Wolfgang Frank – Klopp’s Mentor and unheralded innovator of German football.
Many coaches are reluctant to laud their mentors. Whether it be a case of not wanting to appear inferior. or perhaps a fear of leaving themselves open to a charge of lacking individuality and creative talent, thereby diminishing their reputations, a lack of acknowledgement to the source of their influences is hardly uncommon.
Others though, are more open. Johann Cruyff always recognised the influence of Rinus Michels, and as Liverpool canter away at the top of the Premier league, the top man at Anfield, is equally open. In his book, ‘Klopp: Bring the Noise’ Rafa Honigstein quotes the Liverpool manager as declaring that Wolfgang Frank was “the coach who influenced me the most,” describing him as “an extraordinary human being.” Now, coaches of such distinction as Michels need little introduction, but who was the man held in such high esteem by Jürgen Klopp?
Born in the West German town of Reichenbach an der Fils in the Baden-Württemberg region of the country, Wolfgang Frank enjoyed a relatively unspectacular career as a forward, playing 215 first team games, and netting 89 goals across a dozen seasons with seven different clubs. He also played half-a-dozen games for the West Germany B team, although never achieving a full international cap with Die Mannschaft. A fairly low-key coaching career followed his retirement from playing but, in 1995, when he joined a 1. FSV Mainz 05 team struggling at the foot of 2 Bundesliga, he would instigate a tactical and organisational revolution that would not only transform the club, but also inspire one of Karnevalsverein’s players to become a global force in football coaching, and redirect the course of German football.

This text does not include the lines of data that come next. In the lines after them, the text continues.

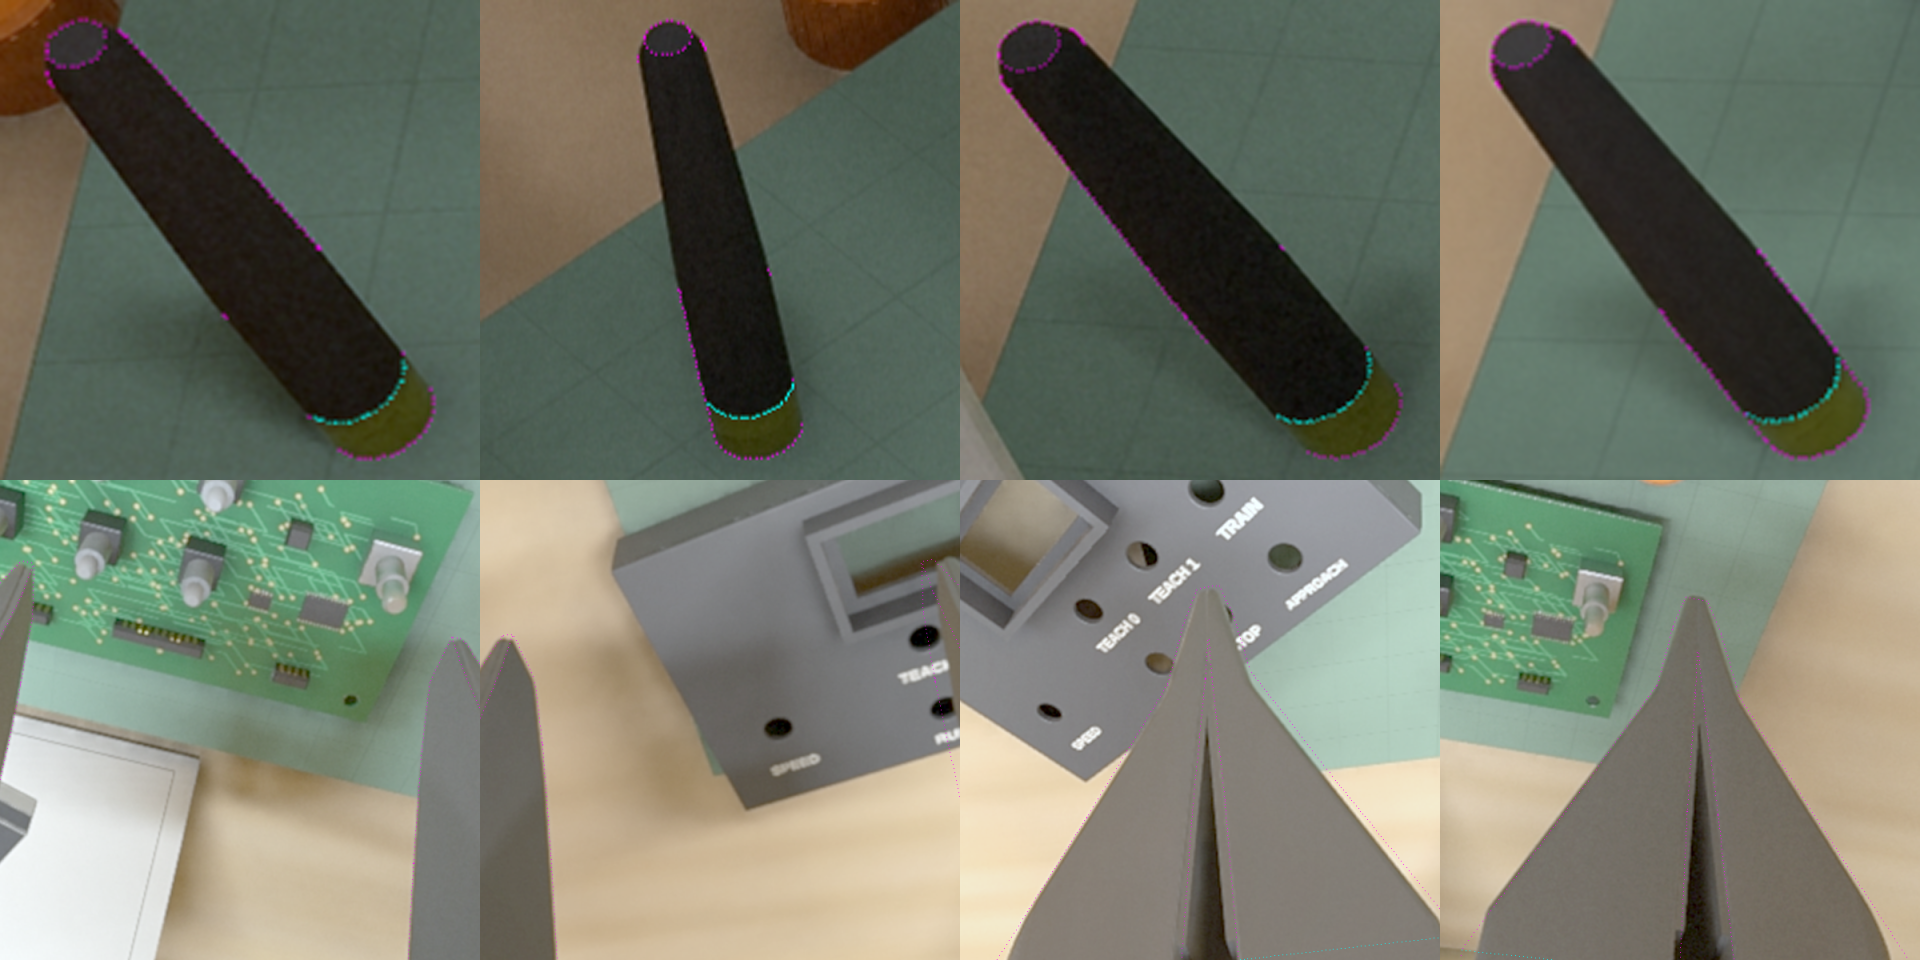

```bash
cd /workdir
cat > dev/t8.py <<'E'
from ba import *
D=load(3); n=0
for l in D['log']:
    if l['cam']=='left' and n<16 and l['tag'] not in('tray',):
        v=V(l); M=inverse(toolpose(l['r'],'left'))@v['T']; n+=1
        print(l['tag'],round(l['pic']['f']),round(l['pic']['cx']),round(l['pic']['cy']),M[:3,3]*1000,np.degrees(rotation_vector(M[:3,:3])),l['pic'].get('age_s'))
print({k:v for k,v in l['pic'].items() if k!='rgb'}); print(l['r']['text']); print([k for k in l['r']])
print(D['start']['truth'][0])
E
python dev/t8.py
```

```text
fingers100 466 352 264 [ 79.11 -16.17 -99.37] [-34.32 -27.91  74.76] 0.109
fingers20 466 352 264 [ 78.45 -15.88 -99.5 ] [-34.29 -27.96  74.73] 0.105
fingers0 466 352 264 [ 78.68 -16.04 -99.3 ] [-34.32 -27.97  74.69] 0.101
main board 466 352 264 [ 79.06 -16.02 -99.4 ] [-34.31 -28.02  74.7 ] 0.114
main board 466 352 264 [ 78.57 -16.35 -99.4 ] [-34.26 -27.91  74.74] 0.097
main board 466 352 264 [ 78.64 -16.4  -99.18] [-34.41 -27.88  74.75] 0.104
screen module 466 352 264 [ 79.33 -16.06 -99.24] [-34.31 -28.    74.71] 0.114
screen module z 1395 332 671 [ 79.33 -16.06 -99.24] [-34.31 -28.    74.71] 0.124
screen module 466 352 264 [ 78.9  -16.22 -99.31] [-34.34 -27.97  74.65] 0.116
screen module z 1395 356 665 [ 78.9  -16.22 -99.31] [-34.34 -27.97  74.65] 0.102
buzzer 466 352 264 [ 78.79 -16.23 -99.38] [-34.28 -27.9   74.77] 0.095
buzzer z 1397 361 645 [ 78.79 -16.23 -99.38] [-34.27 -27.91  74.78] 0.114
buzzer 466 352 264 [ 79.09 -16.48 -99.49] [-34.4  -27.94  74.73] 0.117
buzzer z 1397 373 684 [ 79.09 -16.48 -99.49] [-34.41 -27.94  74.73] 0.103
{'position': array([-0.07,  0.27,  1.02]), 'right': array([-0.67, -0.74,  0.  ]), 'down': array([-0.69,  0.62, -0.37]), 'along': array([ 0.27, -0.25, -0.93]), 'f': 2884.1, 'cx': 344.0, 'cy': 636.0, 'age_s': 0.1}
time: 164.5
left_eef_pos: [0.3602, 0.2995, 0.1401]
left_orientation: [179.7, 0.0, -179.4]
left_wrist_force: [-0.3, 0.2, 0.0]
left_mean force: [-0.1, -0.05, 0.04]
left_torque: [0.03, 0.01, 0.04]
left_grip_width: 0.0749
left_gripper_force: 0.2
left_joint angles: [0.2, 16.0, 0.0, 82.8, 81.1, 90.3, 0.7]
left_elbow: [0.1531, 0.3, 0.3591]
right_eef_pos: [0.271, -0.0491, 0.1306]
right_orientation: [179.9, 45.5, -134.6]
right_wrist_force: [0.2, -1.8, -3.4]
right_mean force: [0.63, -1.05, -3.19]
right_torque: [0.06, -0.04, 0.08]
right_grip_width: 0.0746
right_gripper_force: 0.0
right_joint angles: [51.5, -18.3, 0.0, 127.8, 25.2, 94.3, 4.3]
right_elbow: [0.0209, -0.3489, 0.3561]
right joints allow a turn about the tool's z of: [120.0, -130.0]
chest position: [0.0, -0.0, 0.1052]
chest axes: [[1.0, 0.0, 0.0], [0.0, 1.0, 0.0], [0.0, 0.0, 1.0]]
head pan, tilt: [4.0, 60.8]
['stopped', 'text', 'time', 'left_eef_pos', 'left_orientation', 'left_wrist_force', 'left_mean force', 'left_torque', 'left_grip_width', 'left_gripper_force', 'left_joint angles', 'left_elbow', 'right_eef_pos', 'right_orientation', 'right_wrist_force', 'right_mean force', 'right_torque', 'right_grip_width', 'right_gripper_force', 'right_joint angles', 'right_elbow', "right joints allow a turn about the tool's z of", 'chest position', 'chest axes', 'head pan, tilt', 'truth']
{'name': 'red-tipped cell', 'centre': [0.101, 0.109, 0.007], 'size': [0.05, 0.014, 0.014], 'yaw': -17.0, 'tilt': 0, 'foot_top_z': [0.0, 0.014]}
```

Much as Klopp credits Frank with his tactical inspiration, the Liverpool manager also points out that Frank’s own philosophy was also inspired from others. Both Arrigo Sacchi’s AC Milan with their pressing style that suffocated opposition teams and Ajax’s Totaal Voetbal observed whilst Frank was playing in the Netherlands with AZ Alkmaar, provided themes for his tactical template. With Mainz five points adrift at the midway point of the season, the club were prepared to take a gamble on something revolutionary, and Frank was the Lenin to lead it.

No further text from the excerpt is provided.